Y hasta vuestros padres, y parientes, y hermanos, y amigos os entregarán, y matarán a algunos de vosotros, y todos os odiarán a causa de mi nombre. Pero ni un cabello de vuestra cabeza perecerá; con vuestra perseverancia salvaréis vuestras almas».

REFLEXIÓN

INTRODUCCIÓN

El evangelio de hoy, con ese mismo tono apocalíptico de ayer, propio de esta última semana del año litúrgico, continúa el llamado “discurso escatológico de Jesús”, que anticipa hoy que nosotros, sus seguidores, seremos perseguidos y odiados incluso por nuestros parientes. Pero nada podrá con nosotros. Dirá Jesús: “Ni un cabello de vuestra cabeza perecerá; con vuestra perseverancia salvaréis vuestras almas”.

REFLEXIÓN Y PREGUNTAS

A propósito de este texto del evangelio de Lucas, me gustaría compartir contigo tres reflexiones:

En primer lugar, Jesús presenta la persecución de sus discípulos como señal precursora de la manifestación del Reino. El mundo de lo superficial no aguanta la hondura del Evangelio y de sus seguidores. La mentira que nos rodea no soporta la Verdad. Jesús fue duramente perseguido. Sus seguidores lo seremos también. Así lo dice en muchos otros lugares: “Un discípulo no es más que su maestro; si al dueño de casa lo han llamado Belzebú, ¡cuánto más a los criados!”, “Si el mundo os odia, sabed que me ha odiado a mí antes que a vosotros”. Se hace así real la bienaventuranza anticipada por Jesús: “Bienaventurados vosotros cuando os odien los hombres, y os excluyan, y os insulten y proscriban vuestro nombre como infame, por causa del Hijo del hombre”. La recompensa la anticipa también Jesús: “Alegraos ese día y saltad de gozo, porque vuestra recompensa será grande en el cielo”. Ser perseguido por causa suya te asemeja más y más a él.

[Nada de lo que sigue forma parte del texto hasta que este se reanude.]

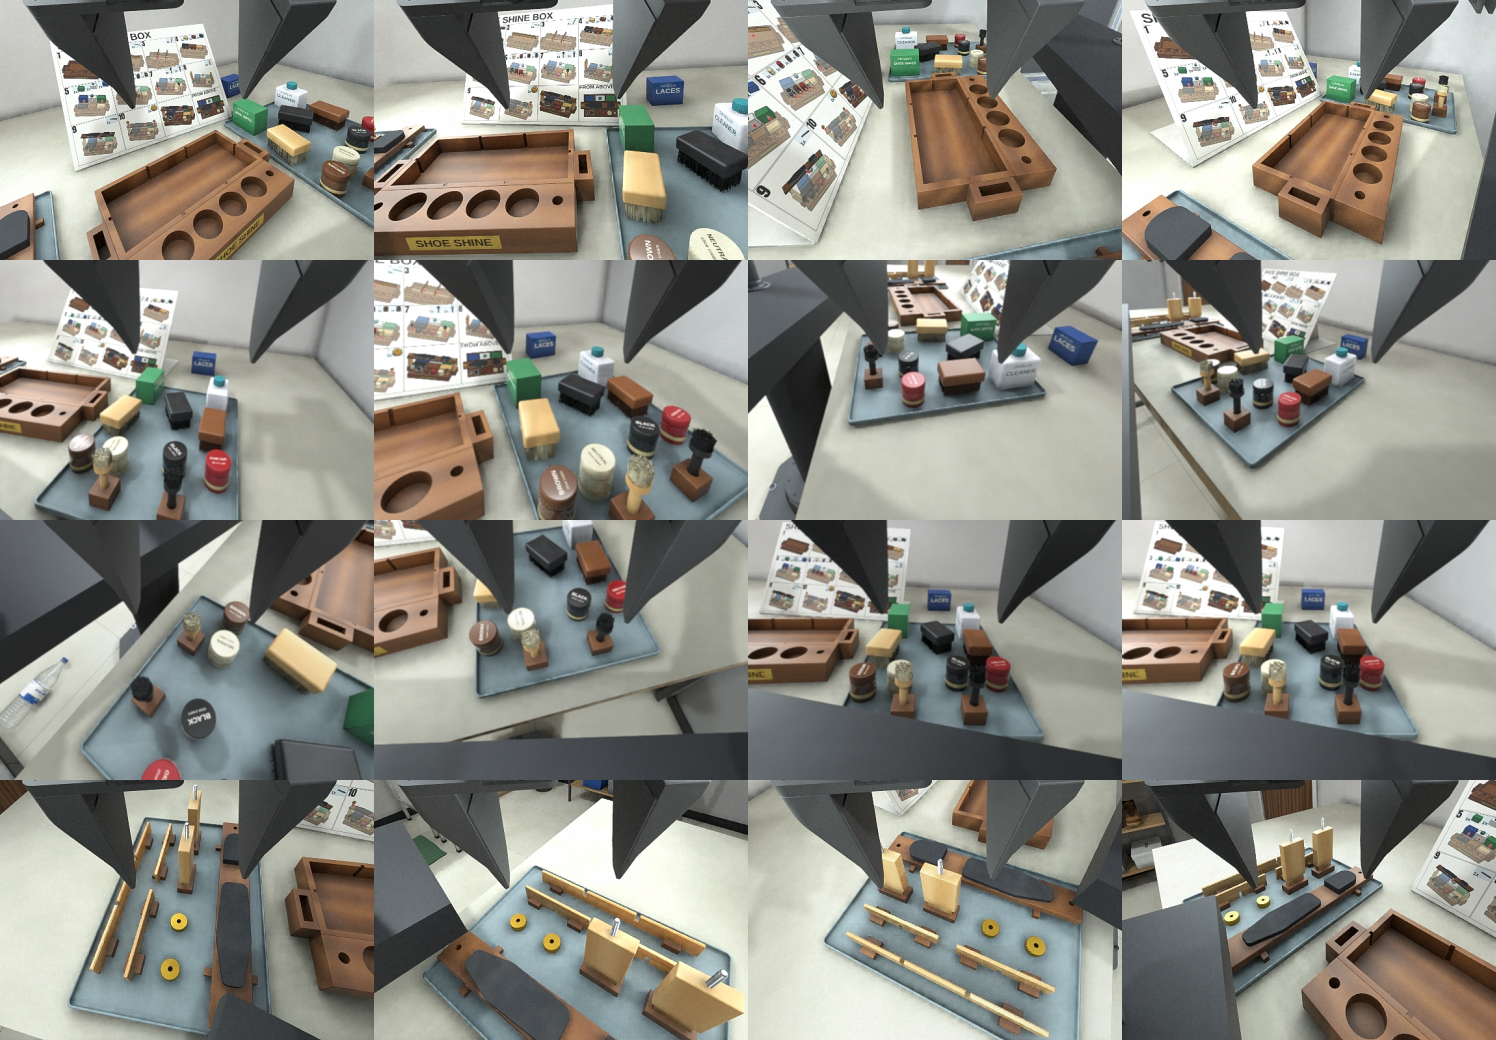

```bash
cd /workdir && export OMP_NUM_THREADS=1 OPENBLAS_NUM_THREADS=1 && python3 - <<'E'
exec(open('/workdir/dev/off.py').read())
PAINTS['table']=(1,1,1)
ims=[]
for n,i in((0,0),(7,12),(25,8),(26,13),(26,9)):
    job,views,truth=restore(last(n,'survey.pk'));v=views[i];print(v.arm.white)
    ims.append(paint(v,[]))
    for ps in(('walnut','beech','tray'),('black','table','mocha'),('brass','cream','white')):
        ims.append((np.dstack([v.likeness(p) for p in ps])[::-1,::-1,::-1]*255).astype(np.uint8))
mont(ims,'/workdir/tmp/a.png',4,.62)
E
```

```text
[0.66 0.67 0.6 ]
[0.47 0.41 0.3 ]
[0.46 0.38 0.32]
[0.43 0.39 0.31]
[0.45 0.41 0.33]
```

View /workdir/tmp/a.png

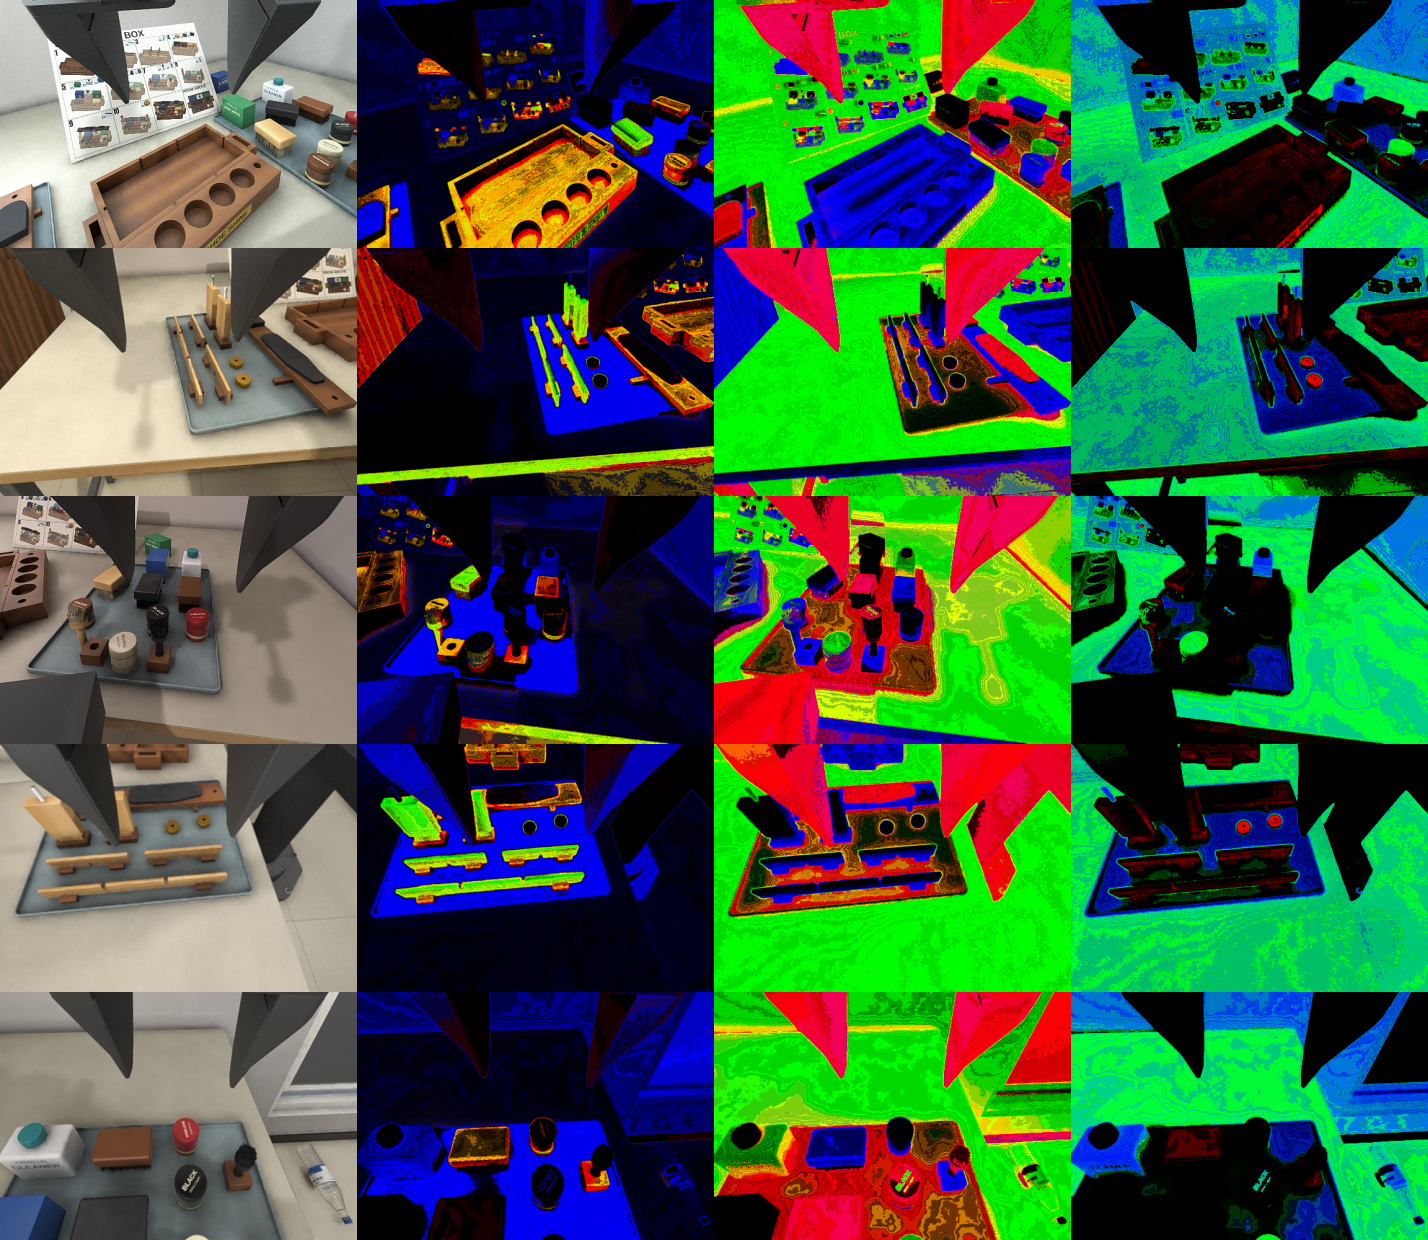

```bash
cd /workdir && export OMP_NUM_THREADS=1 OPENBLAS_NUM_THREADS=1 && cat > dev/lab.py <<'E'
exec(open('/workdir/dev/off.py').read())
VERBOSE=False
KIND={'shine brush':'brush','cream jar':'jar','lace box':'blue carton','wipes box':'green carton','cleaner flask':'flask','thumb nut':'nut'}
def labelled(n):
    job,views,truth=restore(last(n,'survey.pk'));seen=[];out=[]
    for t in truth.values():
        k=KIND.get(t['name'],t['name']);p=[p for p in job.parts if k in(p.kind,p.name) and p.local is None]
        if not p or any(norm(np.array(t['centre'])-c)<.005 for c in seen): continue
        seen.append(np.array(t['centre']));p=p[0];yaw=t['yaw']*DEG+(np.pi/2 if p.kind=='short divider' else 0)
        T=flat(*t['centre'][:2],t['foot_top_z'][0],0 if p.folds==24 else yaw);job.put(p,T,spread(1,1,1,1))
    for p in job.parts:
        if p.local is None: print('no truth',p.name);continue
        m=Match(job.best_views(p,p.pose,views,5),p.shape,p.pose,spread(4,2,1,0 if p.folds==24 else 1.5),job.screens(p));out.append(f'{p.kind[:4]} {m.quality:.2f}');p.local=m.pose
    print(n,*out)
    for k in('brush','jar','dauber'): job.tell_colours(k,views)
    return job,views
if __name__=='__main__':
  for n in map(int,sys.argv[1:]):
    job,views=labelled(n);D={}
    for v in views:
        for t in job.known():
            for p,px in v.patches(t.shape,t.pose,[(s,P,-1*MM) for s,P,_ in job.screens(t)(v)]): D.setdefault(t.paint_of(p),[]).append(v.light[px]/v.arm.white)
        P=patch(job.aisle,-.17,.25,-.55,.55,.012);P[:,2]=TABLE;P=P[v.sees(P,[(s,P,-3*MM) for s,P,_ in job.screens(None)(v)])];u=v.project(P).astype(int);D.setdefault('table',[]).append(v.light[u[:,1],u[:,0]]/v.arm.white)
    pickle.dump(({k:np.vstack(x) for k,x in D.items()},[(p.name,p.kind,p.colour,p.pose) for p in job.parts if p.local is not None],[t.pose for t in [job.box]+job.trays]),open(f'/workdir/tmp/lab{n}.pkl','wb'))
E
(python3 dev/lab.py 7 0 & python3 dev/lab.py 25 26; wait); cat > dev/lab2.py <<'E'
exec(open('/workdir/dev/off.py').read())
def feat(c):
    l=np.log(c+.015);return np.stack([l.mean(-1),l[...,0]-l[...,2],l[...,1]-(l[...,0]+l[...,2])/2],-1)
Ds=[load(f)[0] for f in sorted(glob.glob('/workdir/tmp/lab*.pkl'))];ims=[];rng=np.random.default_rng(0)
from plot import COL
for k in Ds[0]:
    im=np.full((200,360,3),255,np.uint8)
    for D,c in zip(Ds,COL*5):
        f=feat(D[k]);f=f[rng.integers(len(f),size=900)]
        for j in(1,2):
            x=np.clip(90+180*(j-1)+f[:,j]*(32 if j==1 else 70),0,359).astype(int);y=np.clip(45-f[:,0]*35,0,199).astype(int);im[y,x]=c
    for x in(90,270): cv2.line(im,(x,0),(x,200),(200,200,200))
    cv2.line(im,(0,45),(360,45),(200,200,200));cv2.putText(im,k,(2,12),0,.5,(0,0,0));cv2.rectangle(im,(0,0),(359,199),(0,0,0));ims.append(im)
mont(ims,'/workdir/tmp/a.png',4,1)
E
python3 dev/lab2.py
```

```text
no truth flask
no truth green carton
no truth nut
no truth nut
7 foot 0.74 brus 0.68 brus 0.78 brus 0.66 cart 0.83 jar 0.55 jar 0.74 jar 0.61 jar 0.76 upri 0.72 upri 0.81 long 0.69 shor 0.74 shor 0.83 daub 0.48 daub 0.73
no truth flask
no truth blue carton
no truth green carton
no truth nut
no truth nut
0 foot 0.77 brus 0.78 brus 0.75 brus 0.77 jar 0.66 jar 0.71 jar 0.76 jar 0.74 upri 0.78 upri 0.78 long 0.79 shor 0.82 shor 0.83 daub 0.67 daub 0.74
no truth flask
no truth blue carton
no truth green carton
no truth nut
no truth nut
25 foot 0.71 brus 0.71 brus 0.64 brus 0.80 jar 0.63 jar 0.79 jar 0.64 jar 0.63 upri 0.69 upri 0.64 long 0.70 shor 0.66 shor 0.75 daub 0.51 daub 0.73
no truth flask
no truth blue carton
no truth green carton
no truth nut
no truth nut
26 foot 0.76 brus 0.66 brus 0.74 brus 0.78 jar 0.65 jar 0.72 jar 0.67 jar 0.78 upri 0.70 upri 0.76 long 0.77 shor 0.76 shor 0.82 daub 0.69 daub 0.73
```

¿Te has sentido tú ridiculizado, rechazado, incluso perseguido por ser cristiano y coherente con tu fe?

En segundo lugar, quiero que te fijes en estas palabras de Jesús: “Meteos bien en la cabeza que no tenéis que preparar vuestra defensa, porque yo os daré palabras y sabiduría a la que no podrá hacer frente ni contradecir ningún adversario vuestro”. No son tus argumentos o razones los que resultarán creíbles o convincentes para los demás. Es el Espíritu Santo el que pone las palabras en tu boca. “No te dejaré solo”, dice Jesús. Tu fuerza, tus palabras, también tus obras, son la fuerza, las palabras y las obras de Jesús en ti. Con San Pablo puedes decir ciertamente decir: “No soy yo, es Cristo quien vive en mí’. Piensa un momento.

¿Sientes que Dios inspira tu vida, tus palabras y tus obras? ¿Le pides al Señor en tu oración que se haga presente en ti?

En tercer lugar, ya he aludido a esas expresiones de Jesús en el evangelio de hoy sobre la última letra o tilde de la ley, sobre esos preceptos menos importantes. Y esas expresiones pueden suscitar hoy una reflexión interesante sobre los detalles más pequeños. El amor y la fidelidad al amor de Dios y al prójimo se juega en el cuidado de los pequeños detalles, en esa fidelidad menuda, cotidiana, ordinaria: en una sonrisa, en un preguntar a alguien cómo está, en la compañía a alguien que está solo, en la amabilidad y ternura con los que te rodean... 

¿Cuidas tú esas letras o tildes de la ley del amor? ¿O, dicho de otro modo, cuidas el amor a tus hermanos en tu día a día y en lo pequeño?

CONCLUSIÓN

Pues que este evangelio de hoy sea fuerza para ti en la incomprensión, incluso en la persecución por tu condición de discípulo de Cristo. Que, como los grandes santos y mártires, des testimonio en tu vida del amor y la gracia de Jesús. Y no dejes de pedir al Espíritu Santo que ponga en tu boca palabras de vida y en tus manos la sanación y las caricias de Dios.